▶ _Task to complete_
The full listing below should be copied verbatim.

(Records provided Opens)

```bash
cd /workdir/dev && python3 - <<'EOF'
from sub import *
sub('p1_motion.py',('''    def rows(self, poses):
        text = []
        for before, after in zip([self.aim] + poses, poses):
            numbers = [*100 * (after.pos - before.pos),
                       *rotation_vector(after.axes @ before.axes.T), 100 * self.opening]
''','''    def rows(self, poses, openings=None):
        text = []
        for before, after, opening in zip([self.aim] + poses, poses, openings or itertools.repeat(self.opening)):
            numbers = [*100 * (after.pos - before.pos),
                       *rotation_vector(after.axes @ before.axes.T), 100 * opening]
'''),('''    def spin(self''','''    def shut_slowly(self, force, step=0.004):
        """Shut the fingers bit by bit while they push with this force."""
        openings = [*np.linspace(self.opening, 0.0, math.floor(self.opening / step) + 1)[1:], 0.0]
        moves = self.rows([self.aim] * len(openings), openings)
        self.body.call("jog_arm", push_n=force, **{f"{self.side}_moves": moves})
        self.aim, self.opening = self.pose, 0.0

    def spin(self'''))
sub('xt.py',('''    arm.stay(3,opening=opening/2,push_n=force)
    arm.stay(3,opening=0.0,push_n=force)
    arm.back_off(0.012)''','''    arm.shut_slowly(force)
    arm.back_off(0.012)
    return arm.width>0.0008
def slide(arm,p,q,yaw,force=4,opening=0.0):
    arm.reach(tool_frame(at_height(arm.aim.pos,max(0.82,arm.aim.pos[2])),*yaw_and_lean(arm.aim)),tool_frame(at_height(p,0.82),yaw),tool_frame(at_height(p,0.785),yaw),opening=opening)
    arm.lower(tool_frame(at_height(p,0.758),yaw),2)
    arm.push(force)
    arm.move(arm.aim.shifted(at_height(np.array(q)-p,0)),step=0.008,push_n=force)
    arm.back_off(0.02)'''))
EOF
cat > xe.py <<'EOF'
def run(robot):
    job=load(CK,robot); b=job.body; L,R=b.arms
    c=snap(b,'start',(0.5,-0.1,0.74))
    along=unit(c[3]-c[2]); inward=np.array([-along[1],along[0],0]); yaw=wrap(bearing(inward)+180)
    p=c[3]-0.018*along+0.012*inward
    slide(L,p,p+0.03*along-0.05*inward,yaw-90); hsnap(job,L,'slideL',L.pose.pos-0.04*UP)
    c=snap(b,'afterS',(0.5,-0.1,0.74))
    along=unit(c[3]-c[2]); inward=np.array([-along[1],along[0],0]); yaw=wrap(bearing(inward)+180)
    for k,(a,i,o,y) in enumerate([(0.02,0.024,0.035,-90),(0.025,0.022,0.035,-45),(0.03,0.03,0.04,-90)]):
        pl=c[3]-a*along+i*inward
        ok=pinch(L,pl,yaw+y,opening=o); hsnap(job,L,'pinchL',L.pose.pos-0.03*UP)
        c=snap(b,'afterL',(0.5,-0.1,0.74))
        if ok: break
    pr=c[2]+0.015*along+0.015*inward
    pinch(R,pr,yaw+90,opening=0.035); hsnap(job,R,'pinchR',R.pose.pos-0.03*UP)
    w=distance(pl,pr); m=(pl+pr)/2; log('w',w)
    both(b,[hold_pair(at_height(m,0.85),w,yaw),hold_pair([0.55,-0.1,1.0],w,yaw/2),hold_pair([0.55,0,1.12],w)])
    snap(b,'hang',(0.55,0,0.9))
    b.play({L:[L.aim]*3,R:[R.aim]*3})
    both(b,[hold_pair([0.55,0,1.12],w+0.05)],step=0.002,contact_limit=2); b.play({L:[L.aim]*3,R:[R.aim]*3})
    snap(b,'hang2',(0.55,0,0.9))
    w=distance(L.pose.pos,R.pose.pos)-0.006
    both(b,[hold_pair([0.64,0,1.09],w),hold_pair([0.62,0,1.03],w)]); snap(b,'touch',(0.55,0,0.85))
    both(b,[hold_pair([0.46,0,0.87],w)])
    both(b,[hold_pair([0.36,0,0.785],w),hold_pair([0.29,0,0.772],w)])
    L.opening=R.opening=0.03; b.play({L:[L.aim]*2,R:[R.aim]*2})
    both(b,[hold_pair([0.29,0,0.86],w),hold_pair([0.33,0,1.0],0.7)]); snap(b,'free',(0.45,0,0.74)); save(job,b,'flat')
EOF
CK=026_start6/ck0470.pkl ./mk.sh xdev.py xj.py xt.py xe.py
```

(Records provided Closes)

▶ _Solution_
```bash
cd /workdir/dev && python3 - <<'EOF'
from sub import *
sub('p1_motion.py',('''    def rows(self, poses):
        text = []
        for before, after in zip([self.aim] + poses, poses):
            numbers = [*100 * (after.pos - before.pos),
                       *rotation_vector(after.axes @ before.axes.T), 100 * self.opening]
''','''    def rows(self, poses, openings=None):
        text = []
        for before, after, opening in zip([self.aim] + poses, poses, openings or itertools.repeat(self.opening)):
            numbers = [*100 * (after.pos - before.pos),
                       *rotation_vector(after.axes @ before.axes.T), 100 * opening]
'''),('''    def spin(self''','''    def shut_slowly(self, force, step=0.004):
        """Shut the fingers bit by bit while they push with this force."""
        openings = [*np.linspace(self.opening, 0.0, math.floor(self.opening / step) + 1)[1:], 0.0]
        moves = self.rows([self.aim] * len(openings), openings)
        self.body.call("jog_arm", push_n=force, **{f"{self.side}_moves": moves})
        self.aim, self.opening = self.pose, 0.0

    def spin(self'''))
sub('xt.py',('''    arm.stay(3,opening=opening/2,push_n=force)
    arm.stay(3,opening=0.0,push_n=force)
    arm.back_off(0.012)''','''    arm.shut_slowly(force)
    arm.back_off(0.012)
    return arm.width>0.0008
def slide(arm,p,q,yaw,force=4,opening=0.0):
    arm.reach(tool_frame(at_height(arm.aim.pos,max(0.82,arm.aim.pos[2])),*yaw_and_lean(arm.aim)),tool_frame(at_height(p,0.82),yaw),tool_frame(at_height(p,0.785),yaw),opening=opening)
    arm.lower(tool_frame(at_height(p,0.758),yaw),2)
    arm.push(force)
    arm.move(arm.aim.shifted(at_height(np.array(q)-p,0)),step=0.008,push_n=force)
    arm.back_off(0.02)'''))
EOF
cat > xe.py <<'EOF'
def run(robot):
    job=load(CK,robot); b=job.body; L,R=b.arms
    c=snap(b,'start',(0.5,-0.1,0.74))
    along=unit(c[3]-c[2]); inward=np.array([-along[1],along[0],0]); yaw=wrap(bearing(inward)+180)
    p=c[3]-0.018*along+0.012*inward
    slide(L,p,p+0.03*along-0.05*inward,yaw-90); hsnap(job,L,'slideL',L.pose.pos-0.04*UP)
    c=snap(b,'afterS',(0.5,-0.1,0.74))
    along=unit(c[3]-c[2]); inward=np.array([-along[1],along[0],0]); yaw=wrap(bearing(inward)+180)
    for k,(a,i,o,y) in enumerate([(0.02,0.024,0.035,-90),(0.025,0.022,0.035,-45),(0.03,0.03,0.04,-90)]):
        pl=c[3]-a*along+i*inward
        ok=pinch(L,pl,yaw+y,opening=o); hsnap(job,L,'pinchL',L.pose.pos-0.03*UP)
        c=snap(b,'afterL',(0.5,-0.1,0.74))
        if ok: break
    pr=c[2]+0.015*along+0.015*inward
    pinch(R,pr,yaw+90,opening=0.035); hsnap(job,R,'pinchR',R.pose.pos-0.03*UP)
    w=distance(pl,pr); m=(pl+pr)/2; log('w',w)
    both(b,[hold_pair(at_height(m,0.85),w,yaw),hold_pair([0.55,-0.1,1.0],w,yaw/2),hold_pair([0.55,0,1.12],w)])
    snap(b,'hang',(0.55,0,0.9))
    b.play({L:[L.aim]*3,R:[R.aim]*3})
    both(b,[hold_pair([0.55,0,1.12],w+0.05)],step=0.002,contact_limit=2); b.play({L:[L.aim]*3,R:[R.aim]*3})
    snap(b,'hang2',(0.55,0,0.9))
    w=distance(L.pose.pos,R.pose.pos)-0.006
    both(b,[hold_pair([0.64,0,1.09],w),hold_pair([0.62,0,1.03],w)]); snap(b,'touch',(0.55,0,0.85))
    both(b,[hold_pair([0.46,0,0.87],w)])
    both(b,[hold_pair([0.36,0,0.785],w),hold_pair([0.29,0,0.772],w)])
    L.opening=R.opening=0.03; b.play({L:[L.aim]*2,R:[R.aim]*2})
    both(b,[hold_pair([0.29,0,0.86],w),hold_pair([0.33,0,1.0],0.7)]); snap(b,'free',(0.45,0,0.74)); save(job,b,'flat')
EOF
CK=026_start6/ck0470.pkl ./mk.sh xdev.py xj.py xt.py xe.py
```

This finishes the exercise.